All about the Local Healthcare Centers


The local health care centers are often the first step for locals who seek family planning advice.

The former President of the Philippines – President Estrada – officially stopped asking for family planning assistance from USAID.  One assumes that he felt that the Philippines was “developed enough” to support its own family planning norms.   This is obviously not the case in the rural areas

The Pill and the Injection – the two most common types of contraceptives given out at the Local Health Care Centers – are often in short supply.  The Health Care Center asks for a donation for the items.  This can be anyway from zero to twenty pesos for the pill, and about twenty for an injection.

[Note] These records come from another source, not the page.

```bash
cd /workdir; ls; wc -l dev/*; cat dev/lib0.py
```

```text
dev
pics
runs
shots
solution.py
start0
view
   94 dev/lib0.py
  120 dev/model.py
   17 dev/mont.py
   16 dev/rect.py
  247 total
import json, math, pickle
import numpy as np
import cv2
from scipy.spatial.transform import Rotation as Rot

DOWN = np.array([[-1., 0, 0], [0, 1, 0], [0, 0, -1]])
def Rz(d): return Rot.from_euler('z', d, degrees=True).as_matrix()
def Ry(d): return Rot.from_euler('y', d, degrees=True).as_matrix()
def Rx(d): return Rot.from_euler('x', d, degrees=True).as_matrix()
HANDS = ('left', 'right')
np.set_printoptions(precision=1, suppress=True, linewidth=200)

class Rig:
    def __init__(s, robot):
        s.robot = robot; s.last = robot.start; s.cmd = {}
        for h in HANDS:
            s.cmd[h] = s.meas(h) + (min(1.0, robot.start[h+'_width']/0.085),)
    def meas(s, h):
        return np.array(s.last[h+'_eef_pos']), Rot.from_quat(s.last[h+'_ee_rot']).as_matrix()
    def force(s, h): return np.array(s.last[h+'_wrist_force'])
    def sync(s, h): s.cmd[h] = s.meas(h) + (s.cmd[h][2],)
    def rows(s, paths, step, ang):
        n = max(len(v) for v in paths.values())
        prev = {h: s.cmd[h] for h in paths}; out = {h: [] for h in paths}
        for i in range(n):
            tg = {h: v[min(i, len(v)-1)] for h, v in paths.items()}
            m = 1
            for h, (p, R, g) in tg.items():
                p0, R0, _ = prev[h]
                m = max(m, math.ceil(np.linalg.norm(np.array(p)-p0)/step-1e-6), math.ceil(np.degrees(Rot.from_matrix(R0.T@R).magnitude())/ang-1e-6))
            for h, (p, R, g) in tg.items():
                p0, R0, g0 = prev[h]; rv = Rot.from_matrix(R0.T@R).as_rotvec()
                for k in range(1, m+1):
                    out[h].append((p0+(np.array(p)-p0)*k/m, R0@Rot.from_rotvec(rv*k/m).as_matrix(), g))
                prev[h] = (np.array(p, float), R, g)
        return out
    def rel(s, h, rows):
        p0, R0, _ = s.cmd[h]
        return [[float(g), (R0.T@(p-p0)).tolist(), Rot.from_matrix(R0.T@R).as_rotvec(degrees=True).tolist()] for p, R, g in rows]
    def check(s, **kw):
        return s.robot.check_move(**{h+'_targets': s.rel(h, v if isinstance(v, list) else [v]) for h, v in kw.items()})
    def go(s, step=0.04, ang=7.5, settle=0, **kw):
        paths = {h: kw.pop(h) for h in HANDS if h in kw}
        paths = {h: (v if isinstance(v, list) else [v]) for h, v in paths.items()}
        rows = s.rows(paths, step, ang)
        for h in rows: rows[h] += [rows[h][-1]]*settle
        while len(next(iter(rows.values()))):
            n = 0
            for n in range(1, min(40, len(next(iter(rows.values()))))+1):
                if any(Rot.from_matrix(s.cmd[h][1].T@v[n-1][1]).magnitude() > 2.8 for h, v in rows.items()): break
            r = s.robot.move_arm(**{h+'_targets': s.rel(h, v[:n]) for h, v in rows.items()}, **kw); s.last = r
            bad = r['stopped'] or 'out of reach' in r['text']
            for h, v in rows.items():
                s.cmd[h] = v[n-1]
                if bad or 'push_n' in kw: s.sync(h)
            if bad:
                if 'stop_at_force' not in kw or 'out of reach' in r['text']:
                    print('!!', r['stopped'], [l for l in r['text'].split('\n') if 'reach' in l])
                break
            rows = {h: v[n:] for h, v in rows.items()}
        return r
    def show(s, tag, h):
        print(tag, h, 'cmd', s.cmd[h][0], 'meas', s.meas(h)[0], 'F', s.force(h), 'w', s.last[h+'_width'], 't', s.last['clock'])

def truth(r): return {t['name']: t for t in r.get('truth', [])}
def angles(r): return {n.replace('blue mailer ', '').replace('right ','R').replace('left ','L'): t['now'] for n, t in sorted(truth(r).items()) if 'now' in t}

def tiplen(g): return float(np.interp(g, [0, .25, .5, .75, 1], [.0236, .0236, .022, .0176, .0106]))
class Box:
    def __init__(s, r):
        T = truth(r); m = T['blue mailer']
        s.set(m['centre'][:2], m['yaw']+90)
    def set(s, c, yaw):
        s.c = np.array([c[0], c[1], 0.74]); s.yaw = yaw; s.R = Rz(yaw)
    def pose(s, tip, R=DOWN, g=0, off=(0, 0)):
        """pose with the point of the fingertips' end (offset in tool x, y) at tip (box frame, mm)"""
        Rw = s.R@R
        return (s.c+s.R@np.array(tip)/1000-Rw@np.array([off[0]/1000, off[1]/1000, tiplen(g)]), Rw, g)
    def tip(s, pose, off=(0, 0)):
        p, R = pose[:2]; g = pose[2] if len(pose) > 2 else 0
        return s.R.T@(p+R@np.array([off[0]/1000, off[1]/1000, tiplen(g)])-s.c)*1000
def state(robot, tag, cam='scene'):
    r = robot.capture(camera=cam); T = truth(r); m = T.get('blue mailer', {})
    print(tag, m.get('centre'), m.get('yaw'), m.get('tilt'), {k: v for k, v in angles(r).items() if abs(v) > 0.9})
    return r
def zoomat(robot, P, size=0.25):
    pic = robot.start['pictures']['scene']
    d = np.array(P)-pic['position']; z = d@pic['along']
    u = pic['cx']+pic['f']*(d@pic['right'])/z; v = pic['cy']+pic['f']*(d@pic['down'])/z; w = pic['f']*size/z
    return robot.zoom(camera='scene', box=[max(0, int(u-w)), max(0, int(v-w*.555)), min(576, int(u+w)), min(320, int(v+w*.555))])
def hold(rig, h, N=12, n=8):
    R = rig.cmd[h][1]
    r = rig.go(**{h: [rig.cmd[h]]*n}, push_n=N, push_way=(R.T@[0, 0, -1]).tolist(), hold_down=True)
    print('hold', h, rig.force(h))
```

When the centers run out, the ladies are faced with a tough decision: Pay for a trip to the town (anywhere up to fifty pesos) and pay an increased price for the contraception from a commercial pharmacy, or risk going “contraception-free” for the next month or so.   The relative prices are summarized in below.

Oral Contraception
Health Care Centre:      0-20 Pesos
Commercial Pharmacy: 85-90 pesos

Health Care Centre:      20 Pesos
Commercial Pharmacy: 85-90 pesos

According to the local staff, there are no STDs on the island, and nobody gets abortions.

Many of the health care centers are in sorry state of repair.  Many lack a decent ceiling and suffer when it rains.  Many of the health care centers are also not fenced off so local people often use the center as a shortcut, which stifles any privacy the center might have.

Midwives and BHWs work at the center. 


The midwife is responsible for much of the technical work at the healthcare centres.  “Nurse” might be a better description as they perform several public health functions.  They perform pre and post-natal checkups; distribute vitamin supplements (vitamins A and C, and iron tablets); distribute de-worming tablets and give family planning advice.

An example of some recent activity will help explain the roles.

Many of the local midwifes attended a government sponsored natural family planning seminar.   The natural methods – SDM, LAM, Calendar, BBT and Two Day Method – were discussed.  Condoms, the pill, injections and other methods that either provide a physical barrier or chemically block pregnancy were not discussed.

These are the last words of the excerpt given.